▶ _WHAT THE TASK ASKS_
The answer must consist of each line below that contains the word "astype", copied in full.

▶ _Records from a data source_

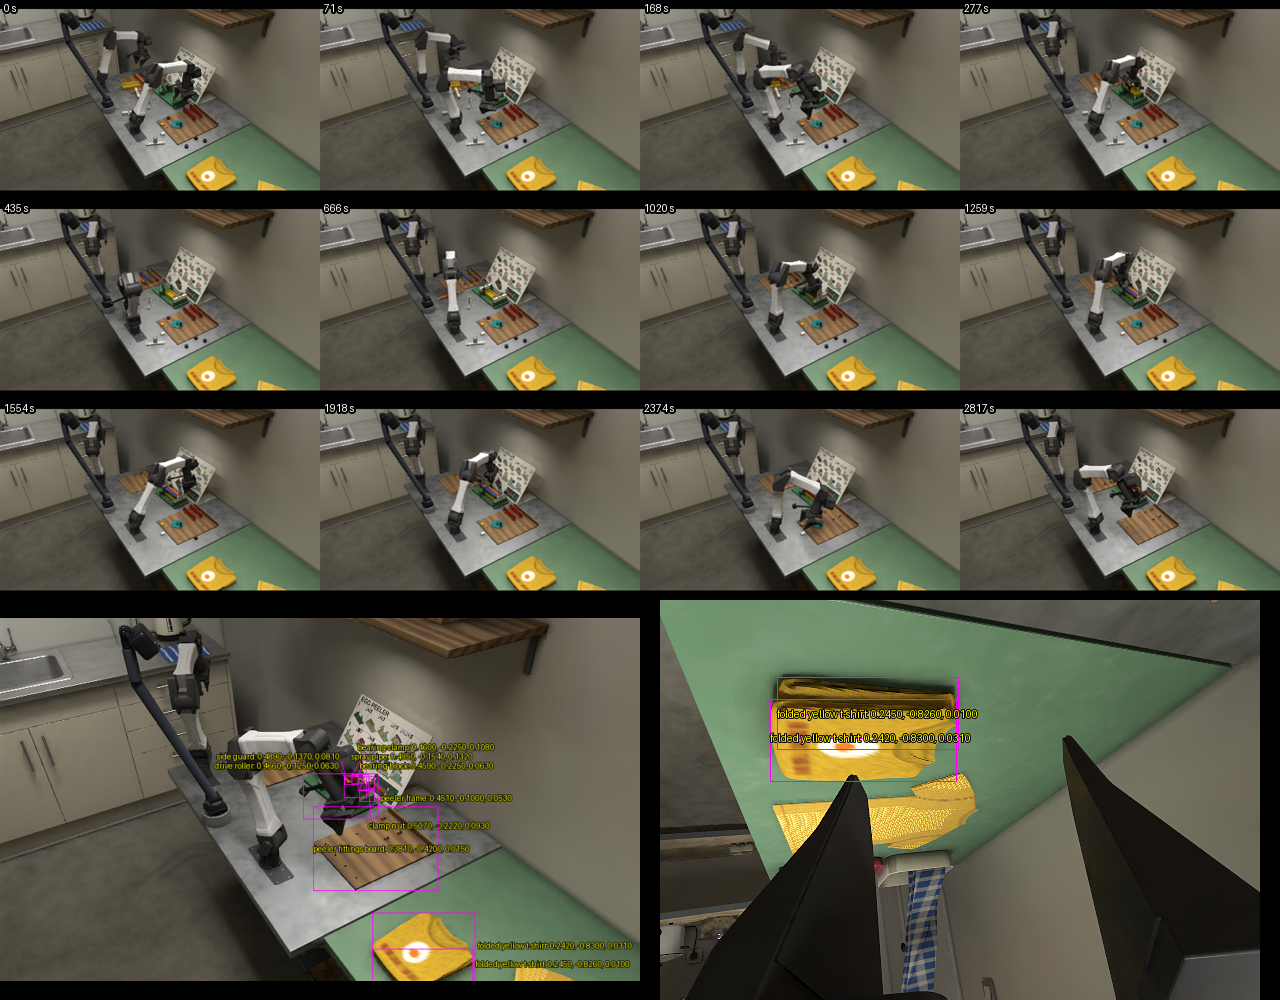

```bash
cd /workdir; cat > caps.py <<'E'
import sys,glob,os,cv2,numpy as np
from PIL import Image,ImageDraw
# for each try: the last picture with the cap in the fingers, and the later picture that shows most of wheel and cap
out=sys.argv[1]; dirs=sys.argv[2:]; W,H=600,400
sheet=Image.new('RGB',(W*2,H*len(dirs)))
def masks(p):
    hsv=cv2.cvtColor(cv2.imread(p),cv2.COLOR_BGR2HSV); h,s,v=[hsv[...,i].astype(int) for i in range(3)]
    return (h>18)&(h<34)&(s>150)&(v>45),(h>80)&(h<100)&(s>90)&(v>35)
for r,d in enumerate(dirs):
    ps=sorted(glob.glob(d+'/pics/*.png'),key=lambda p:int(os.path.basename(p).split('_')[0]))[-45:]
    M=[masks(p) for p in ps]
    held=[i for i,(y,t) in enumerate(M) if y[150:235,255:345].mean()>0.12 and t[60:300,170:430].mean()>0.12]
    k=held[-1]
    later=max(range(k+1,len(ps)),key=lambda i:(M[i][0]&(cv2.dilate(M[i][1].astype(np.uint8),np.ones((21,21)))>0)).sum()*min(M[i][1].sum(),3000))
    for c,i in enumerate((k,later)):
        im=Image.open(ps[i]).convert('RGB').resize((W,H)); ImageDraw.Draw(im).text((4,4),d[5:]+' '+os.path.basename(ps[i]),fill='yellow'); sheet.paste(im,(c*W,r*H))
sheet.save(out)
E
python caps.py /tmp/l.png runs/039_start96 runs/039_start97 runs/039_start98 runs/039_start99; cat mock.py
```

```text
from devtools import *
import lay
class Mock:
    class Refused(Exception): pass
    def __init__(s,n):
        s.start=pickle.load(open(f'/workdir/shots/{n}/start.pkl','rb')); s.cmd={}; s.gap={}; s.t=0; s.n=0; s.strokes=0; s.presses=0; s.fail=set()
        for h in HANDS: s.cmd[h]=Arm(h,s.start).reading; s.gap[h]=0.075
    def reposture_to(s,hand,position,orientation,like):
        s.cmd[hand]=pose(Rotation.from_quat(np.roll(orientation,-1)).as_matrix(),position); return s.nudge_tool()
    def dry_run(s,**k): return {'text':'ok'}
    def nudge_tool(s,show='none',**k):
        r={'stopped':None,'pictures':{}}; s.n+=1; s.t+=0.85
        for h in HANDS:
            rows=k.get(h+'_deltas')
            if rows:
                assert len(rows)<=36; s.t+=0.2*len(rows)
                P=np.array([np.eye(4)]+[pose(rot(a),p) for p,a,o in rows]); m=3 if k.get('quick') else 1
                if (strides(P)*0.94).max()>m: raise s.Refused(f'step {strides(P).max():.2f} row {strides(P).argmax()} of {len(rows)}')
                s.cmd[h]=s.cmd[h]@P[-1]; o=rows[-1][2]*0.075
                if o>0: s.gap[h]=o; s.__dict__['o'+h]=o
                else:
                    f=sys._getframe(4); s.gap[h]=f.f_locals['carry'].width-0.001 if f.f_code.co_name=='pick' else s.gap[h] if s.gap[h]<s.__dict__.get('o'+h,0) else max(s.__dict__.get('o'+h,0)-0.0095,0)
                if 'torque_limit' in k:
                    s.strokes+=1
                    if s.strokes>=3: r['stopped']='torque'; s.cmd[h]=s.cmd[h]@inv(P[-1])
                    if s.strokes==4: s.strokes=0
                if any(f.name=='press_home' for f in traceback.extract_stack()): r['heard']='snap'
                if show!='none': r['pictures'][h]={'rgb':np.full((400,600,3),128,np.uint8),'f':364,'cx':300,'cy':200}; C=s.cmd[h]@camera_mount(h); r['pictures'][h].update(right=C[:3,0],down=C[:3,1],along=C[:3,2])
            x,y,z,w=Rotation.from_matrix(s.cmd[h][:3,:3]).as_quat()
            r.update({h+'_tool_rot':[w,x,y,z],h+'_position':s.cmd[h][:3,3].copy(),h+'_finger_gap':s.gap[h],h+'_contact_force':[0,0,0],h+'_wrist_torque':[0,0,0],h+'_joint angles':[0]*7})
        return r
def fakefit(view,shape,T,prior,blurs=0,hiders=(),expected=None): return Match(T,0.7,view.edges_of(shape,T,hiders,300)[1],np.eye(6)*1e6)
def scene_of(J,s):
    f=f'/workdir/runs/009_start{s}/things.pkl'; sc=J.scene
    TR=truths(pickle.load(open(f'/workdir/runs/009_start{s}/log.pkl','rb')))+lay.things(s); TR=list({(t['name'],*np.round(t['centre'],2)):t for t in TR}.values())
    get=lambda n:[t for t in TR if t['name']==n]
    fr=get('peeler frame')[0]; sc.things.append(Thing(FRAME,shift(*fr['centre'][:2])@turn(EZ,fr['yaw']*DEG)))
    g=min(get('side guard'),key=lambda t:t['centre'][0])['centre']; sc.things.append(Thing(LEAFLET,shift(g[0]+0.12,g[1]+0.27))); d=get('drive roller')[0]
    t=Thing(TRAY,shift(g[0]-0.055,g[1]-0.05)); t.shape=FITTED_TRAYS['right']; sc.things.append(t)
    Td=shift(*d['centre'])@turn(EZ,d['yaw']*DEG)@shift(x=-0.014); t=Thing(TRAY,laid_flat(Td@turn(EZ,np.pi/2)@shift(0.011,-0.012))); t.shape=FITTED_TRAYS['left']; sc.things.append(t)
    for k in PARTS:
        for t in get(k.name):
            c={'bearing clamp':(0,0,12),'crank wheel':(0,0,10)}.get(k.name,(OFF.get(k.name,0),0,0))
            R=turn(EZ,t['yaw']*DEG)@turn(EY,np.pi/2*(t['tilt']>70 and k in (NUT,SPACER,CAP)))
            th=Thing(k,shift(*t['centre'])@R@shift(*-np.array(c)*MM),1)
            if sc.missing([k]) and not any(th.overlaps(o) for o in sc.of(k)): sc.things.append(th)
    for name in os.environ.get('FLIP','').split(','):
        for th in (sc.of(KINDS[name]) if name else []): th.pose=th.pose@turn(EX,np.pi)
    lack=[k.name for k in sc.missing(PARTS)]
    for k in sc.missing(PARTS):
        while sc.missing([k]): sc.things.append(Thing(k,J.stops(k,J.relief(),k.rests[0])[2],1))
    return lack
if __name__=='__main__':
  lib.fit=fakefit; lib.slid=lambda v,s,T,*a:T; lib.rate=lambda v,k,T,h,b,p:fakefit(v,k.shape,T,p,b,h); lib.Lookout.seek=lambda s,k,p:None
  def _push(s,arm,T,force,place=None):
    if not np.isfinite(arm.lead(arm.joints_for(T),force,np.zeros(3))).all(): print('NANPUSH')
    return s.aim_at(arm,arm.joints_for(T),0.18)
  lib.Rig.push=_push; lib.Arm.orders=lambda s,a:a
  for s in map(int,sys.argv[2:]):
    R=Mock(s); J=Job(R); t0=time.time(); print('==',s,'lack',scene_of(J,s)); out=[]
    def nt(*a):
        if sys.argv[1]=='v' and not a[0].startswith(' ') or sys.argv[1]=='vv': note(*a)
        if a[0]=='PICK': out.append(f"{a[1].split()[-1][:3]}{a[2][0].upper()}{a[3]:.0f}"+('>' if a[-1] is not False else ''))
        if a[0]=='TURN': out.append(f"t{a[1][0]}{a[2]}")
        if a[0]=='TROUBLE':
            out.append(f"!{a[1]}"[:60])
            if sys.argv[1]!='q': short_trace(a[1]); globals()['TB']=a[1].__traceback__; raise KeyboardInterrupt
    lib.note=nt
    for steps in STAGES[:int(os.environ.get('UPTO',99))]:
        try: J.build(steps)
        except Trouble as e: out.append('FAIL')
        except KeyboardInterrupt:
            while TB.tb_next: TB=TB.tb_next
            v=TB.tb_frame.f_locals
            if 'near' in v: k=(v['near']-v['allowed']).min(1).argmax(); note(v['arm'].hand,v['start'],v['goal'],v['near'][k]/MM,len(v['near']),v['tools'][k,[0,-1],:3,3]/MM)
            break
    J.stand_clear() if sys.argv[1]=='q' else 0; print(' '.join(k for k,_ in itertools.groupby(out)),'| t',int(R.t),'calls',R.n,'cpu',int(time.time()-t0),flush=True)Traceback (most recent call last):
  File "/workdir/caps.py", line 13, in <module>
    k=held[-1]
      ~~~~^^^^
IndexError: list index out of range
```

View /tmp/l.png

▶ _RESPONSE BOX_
    hsv=cv2.cvtColor(cv2.imread(p),cv2.COLOR_BGR2HSV); h,s,v=[hsv[...,i].astype(int) for i in range(3)]
    later=max(range(k+1,len(ps)),key=lambda i:(M[i][0]&(cv2.dilate(M[i][1].astype(np.uint8),np.ones((21,21)))>0)).sum()*min(M[i][1].sum(),3000))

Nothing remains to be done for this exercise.